Дэвлин Уильямс не отрывает от меня взгляда. Он замер, как памятник. Из уголка его рта выходит тоненькая струйка пузырьков, какие можно видеть в аквариуме. Мне кажется, что я нахожусь под водой, но я могу дышать. Я вижу, как вокруг шустро плавают маленькие разноцветные рыбки. А Дэвлин Уильямс выглядит как старая потрескавшаяся статуя, которая лежит тут, на дне моря, уже много веков, обросшая ракушками, будто огромный кусок коралла. В ушах я чувствую уютное такое давление всей этой воды, что надо мной, и, самое главное, я опять медленно поднимаюсь над своим стулом. Внизу я вижу Дэвлина Уильямса, с ног до головы обросшего маленькими ракушками. Крошечные рыбки стремительно проносятся мимо, пощипывая его своими мягкими губами. Я выполняю подводные сальто, двигаясь как в замедленном кино, и это похоже на какие-то обалденные спецэффекты, только реальнее, чем сама гребаная реальность. Я чувствую себя как совершенно крутой атлет с огромными мускулами — сильный как бык, но сейчас расслабленный и спокойный. Чертов Дженсен Перехватчик, чертов подводный маяк с огромной сияющей лампой вместо мозга и дышащий как какая-нибудь чертова рыба или акула, или кит, или скат.

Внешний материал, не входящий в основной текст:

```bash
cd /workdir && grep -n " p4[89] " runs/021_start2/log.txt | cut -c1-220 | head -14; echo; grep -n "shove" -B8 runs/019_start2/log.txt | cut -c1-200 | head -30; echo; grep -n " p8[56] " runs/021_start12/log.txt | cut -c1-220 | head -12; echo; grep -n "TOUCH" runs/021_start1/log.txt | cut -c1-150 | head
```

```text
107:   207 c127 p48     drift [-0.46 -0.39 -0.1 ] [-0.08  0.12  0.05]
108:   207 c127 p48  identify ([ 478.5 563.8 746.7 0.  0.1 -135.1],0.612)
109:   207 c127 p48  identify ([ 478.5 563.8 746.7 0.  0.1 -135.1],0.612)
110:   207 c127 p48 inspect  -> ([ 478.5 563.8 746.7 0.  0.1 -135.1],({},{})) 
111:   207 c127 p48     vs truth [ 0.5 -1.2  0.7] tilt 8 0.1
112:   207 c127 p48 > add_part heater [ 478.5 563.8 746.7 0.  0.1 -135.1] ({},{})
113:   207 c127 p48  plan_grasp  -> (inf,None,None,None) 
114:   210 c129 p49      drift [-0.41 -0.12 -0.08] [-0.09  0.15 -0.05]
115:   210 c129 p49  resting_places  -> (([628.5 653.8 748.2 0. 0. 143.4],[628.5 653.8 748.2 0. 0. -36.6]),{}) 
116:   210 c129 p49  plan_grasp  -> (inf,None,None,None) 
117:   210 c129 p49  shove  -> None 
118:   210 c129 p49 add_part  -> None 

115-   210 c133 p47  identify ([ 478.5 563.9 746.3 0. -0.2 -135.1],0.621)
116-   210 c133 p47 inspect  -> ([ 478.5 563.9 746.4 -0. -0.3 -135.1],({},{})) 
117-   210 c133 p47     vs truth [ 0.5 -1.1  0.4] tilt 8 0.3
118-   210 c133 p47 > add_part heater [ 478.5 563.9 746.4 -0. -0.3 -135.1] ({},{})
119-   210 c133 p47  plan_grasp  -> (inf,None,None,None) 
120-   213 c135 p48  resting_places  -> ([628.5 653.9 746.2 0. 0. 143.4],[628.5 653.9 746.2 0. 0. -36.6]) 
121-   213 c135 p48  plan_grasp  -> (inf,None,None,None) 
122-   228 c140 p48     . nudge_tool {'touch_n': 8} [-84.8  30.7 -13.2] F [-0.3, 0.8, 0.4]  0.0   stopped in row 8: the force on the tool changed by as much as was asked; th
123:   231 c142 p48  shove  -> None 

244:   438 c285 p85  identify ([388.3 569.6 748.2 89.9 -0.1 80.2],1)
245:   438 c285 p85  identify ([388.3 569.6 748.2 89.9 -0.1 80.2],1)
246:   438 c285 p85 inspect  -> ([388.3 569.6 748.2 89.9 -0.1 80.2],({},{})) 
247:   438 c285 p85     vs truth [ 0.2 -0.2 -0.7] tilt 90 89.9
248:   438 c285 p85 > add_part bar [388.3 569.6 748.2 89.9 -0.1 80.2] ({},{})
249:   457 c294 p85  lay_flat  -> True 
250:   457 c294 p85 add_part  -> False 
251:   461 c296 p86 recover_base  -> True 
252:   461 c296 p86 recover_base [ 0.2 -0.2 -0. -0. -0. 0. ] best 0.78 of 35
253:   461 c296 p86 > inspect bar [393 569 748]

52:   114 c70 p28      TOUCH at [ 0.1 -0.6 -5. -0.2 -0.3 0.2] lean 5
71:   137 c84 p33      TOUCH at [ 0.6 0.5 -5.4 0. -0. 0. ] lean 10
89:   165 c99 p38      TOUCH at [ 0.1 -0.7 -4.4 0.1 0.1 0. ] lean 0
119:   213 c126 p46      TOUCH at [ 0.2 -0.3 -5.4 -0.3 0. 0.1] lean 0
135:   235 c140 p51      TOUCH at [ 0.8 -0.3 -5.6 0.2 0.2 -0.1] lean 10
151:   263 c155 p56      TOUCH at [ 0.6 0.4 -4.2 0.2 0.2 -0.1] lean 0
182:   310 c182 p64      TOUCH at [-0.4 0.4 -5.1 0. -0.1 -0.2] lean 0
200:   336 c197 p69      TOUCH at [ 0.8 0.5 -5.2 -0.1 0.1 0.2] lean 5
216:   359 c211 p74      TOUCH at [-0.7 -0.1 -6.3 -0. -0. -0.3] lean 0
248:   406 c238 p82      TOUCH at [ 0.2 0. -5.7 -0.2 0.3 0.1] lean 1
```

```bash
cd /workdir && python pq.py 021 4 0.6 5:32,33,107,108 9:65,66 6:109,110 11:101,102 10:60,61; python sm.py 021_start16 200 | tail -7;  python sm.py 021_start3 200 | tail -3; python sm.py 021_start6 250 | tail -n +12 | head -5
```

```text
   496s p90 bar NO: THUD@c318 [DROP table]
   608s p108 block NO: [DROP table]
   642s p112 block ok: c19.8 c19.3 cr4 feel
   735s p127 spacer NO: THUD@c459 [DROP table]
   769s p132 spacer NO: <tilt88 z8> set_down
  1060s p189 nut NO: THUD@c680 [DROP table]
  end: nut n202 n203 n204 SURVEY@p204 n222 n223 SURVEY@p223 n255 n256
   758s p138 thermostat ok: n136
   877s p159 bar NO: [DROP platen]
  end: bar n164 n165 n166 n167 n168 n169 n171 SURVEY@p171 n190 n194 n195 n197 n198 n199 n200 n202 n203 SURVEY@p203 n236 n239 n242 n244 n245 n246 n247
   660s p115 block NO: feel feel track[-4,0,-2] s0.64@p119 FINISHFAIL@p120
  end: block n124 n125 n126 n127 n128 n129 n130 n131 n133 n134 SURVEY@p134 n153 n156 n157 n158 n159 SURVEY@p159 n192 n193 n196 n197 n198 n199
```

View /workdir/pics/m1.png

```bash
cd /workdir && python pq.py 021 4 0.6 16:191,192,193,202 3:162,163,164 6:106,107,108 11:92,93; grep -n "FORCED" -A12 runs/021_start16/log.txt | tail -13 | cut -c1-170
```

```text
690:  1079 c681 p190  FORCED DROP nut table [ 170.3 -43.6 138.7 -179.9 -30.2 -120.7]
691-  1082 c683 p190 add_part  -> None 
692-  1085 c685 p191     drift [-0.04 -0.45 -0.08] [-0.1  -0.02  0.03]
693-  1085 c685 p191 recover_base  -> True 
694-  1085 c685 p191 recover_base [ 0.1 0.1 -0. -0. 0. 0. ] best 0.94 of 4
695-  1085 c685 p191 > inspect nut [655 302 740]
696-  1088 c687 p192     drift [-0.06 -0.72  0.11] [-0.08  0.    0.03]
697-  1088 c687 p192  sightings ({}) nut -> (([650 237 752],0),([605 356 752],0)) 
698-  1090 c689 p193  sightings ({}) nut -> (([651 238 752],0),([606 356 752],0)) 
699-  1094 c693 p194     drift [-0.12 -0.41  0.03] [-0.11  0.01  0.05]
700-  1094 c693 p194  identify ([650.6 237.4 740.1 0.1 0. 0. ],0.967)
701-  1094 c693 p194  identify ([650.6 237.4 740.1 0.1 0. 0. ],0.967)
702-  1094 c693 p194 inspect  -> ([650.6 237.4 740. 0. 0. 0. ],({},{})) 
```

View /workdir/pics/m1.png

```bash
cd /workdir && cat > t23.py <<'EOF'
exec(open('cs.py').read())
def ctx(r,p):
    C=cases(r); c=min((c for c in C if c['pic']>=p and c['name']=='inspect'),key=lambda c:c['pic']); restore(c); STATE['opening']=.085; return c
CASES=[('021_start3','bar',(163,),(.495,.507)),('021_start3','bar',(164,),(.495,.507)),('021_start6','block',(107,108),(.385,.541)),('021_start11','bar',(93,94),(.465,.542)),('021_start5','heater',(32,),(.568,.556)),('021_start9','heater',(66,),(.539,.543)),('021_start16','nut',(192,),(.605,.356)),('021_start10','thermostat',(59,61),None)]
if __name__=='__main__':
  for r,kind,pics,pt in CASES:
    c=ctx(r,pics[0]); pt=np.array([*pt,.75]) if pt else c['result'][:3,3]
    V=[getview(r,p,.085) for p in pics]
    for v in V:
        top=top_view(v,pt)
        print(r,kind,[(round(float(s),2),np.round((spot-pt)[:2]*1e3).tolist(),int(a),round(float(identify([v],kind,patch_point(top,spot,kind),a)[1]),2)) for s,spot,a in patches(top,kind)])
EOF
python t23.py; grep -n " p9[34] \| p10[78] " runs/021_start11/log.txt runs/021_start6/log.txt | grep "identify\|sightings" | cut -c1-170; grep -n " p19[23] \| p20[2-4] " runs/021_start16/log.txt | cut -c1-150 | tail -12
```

Потом я вижу, что окно открыто, и какие-то листки бумаги вылетают из него и попадают в сильное течение, похожее на подводную реку. Кувыркаясь, я вылетаю из окна, оставляя позади себя Дэвлина Уильямса и Мартина Мартина. Я чувствую, как это течение затягивает меня. И когда я присоединяюсь к потоку подводной реки, вместе со мной в нем плывет всякий мусор. Под собой я вижу улицы — они пустынны, а двери домов судорожно открываются и закрываются, будто рты рыб, выброшенных на берег. И вода, в которой меня несет течение, кажется чертовски глубокой, я даже не вижу поверхность. И еще эта вода промыла все улицы города. Весь этот старый мусор — пивные бутылки, газеты и тому подобная ерунда, которая обычно валяется под ногами, — исчез. Его подхватило и несет течение, которое несет и меня. И выглядит это даже красиво, будто мусор танцует со мной, кружась вокруг меня, как в невесомости.